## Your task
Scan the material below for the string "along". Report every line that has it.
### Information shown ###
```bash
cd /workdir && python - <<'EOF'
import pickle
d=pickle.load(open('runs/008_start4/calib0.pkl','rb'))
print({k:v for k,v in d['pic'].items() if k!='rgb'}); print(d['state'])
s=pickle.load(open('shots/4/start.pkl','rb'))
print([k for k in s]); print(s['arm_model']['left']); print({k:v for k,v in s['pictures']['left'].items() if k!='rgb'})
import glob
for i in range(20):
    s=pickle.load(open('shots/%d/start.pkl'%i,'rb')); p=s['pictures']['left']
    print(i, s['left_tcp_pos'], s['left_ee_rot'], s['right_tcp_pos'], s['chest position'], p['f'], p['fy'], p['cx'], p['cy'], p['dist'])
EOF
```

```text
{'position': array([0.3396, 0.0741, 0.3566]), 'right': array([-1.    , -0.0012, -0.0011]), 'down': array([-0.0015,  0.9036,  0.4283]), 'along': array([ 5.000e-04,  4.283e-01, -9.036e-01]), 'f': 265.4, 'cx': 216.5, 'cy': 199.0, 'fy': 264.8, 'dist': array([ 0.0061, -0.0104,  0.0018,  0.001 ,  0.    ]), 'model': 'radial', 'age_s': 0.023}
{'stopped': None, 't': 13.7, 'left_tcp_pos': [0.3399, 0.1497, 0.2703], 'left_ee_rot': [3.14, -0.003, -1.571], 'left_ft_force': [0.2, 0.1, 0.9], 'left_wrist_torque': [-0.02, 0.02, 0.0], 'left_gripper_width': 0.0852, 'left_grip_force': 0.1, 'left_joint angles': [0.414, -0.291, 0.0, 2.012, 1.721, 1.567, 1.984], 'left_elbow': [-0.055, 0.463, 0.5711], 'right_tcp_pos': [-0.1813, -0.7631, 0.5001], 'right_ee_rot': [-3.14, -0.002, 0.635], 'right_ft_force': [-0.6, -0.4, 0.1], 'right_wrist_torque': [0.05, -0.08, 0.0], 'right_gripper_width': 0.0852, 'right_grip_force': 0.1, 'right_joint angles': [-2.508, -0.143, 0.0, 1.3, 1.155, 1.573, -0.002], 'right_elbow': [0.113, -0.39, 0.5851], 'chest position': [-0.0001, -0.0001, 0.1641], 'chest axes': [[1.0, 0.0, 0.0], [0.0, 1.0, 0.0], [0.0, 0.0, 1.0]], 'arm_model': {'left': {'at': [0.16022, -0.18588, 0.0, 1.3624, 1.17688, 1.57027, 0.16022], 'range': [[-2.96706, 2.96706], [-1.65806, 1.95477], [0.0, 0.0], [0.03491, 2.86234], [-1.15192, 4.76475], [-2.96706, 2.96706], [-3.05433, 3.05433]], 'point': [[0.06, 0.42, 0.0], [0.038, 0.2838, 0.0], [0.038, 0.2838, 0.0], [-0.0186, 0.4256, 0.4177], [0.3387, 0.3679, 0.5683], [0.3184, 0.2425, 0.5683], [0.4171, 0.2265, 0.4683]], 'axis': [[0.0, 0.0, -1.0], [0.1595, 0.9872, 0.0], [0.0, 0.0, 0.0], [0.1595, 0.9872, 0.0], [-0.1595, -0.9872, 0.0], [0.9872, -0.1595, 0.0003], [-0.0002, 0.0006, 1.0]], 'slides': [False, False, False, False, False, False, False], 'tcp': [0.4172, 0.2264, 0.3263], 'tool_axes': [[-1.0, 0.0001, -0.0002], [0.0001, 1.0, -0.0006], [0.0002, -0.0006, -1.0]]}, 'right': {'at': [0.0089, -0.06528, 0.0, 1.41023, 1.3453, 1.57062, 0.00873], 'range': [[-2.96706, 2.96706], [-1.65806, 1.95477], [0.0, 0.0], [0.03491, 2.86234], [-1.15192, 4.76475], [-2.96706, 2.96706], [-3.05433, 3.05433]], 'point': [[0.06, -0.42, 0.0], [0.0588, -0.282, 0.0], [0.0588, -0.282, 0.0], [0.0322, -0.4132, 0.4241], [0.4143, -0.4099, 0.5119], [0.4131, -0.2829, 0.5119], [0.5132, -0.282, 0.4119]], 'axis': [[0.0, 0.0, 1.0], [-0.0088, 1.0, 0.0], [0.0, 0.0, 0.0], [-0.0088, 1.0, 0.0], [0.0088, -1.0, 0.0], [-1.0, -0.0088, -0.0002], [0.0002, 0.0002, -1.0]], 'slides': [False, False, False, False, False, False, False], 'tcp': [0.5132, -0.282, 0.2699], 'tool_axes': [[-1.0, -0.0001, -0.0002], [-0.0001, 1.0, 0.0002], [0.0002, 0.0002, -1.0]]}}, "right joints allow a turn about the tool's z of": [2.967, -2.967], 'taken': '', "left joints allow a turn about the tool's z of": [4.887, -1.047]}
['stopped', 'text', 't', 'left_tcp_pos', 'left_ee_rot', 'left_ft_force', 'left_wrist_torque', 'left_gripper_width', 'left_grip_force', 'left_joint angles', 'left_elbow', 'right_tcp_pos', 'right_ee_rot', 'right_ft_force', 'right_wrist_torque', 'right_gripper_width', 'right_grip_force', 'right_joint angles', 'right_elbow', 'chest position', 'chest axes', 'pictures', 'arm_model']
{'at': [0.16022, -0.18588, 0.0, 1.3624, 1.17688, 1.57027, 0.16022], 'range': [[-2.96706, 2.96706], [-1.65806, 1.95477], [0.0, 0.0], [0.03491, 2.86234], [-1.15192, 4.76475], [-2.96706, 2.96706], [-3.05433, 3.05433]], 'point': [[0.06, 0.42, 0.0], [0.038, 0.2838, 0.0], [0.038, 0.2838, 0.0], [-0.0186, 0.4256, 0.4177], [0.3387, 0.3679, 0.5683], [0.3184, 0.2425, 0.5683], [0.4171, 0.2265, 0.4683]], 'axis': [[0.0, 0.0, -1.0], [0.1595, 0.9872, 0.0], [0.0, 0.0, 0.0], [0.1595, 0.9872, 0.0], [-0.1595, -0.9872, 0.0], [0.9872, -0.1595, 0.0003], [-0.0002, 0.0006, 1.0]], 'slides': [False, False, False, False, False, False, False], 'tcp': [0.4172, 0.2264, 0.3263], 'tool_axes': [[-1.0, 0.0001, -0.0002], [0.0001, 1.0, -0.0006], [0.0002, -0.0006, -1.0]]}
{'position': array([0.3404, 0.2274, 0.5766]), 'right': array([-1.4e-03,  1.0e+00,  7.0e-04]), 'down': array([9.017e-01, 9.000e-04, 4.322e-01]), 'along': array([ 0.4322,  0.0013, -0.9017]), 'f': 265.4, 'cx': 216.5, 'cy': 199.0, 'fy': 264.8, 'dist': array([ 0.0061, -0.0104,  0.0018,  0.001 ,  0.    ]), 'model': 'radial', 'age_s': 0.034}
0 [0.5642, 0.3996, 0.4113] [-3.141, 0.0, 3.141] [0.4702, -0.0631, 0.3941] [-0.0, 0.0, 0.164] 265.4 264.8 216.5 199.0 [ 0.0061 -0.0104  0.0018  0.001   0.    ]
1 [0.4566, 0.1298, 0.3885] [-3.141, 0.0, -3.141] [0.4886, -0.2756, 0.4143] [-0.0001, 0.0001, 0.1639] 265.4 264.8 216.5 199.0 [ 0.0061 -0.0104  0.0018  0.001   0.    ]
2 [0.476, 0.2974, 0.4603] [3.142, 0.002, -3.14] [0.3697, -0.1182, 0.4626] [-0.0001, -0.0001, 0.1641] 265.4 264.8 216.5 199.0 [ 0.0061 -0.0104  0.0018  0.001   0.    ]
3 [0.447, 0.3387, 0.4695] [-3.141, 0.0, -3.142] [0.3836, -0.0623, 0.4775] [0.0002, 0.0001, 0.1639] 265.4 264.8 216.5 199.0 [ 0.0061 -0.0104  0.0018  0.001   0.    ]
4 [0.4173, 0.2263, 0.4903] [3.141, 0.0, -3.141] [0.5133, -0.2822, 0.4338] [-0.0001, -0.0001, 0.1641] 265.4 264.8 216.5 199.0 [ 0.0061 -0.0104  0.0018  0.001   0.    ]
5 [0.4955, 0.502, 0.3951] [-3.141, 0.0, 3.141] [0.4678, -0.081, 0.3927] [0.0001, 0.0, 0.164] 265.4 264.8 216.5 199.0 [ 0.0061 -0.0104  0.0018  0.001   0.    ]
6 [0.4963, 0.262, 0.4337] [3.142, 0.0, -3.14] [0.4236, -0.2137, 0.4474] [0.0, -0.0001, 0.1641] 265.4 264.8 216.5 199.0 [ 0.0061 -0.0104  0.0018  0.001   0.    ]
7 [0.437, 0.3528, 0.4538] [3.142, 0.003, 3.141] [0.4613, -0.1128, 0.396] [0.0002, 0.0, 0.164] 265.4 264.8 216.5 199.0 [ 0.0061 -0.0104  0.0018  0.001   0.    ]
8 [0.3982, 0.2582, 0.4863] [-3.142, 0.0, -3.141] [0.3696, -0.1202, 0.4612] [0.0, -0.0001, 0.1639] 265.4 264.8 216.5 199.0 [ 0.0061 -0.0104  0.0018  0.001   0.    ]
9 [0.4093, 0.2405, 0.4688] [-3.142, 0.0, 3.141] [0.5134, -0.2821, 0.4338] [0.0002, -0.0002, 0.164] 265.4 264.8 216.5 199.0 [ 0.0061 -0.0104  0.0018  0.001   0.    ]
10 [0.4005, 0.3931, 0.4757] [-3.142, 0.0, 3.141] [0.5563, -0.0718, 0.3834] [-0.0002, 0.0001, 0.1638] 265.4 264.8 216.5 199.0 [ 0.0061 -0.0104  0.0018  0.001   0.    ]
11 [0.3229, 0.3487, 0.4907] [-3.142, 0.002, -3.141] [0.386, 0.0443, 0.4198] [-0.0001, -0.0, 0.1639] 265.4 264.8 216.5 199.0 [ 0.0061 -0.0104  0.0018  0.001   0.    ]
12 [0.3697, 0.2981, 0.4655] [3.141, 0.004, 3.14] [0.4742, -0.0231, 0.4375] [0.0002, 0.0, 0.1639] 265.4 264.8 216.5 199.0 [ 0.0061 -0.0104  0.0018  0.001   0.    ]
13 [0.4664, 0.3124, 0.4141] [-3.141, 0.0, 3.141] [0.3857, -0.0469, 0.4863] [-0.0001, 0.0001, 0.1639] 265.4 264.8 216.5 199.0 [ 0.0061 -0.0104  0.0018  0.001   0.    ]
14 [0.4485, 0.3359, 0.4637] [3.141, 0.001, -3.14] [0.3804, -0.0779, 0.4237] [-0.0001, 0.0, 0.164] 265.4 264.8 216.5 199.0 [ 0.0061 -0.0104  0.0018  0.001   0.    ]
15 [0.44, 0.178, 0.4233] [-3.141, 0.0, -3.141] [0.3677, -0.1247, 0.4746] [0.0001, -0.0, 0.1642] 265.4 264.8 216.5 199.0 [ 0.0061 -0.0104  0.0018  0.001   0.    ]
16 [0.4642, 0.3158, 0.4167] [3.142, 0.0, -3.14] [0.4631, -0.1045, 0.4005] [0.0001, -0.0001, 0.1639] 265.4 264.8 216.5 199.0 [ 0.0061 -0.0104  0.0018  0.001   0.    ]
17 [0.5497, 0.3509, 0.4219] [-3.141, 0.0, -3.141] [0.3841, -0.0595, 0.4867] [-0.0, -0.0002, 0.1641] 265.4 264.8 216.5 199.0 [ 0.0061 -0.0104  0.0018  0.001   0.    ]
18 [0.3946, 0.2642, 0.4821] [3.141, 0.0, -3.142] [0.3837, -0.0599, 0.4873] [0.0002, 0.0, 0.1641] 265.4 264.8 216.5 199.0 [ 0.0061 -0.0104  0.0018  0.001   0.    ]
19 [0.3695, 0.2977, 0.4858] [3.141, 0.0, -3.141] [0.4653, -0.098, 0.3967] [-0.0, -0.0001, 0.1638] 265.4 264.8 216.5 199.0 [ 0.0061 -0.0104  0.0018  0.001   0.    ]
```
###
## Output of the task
{'position': array([0.3396, 0.0741, 0.3566]), 'right': array([-1.    , -0.0012, -0.0011]), 'down': array([-0.0015,  0.9036,  0.4283]), 'along': array([ 5.000e-04,  4.283e-01, -9.036e-01]), 'f': 265.4, 'cx': 216.5, 'cy': 199.0, 'fy': 264.8, 'dist': array([ 0.0061, -0.0104,  0.0018,  0.001 ,  0.    ]), 'model': 'radial', 'age_s': 0.023}
{'position': array([0.3404, 0.2274, 0.5766]), 'right': array([-1.4e-03,  1.0e+00,  7.0e-04]), 'down': array([9.017e-01, 9.000e-04, 4.322e-01]), 'along': array([ 0.4322,  0.0013, -0.9017]), 'f': 265.4, 'cx': 216.5, 'cy': 199.0, 'fy': 264.8, 'dist': array([ 0.0061, -0.0104,  0.0018,  0.001 ,  0.    ]), 'model': 'radial', 'age_s': 0.034}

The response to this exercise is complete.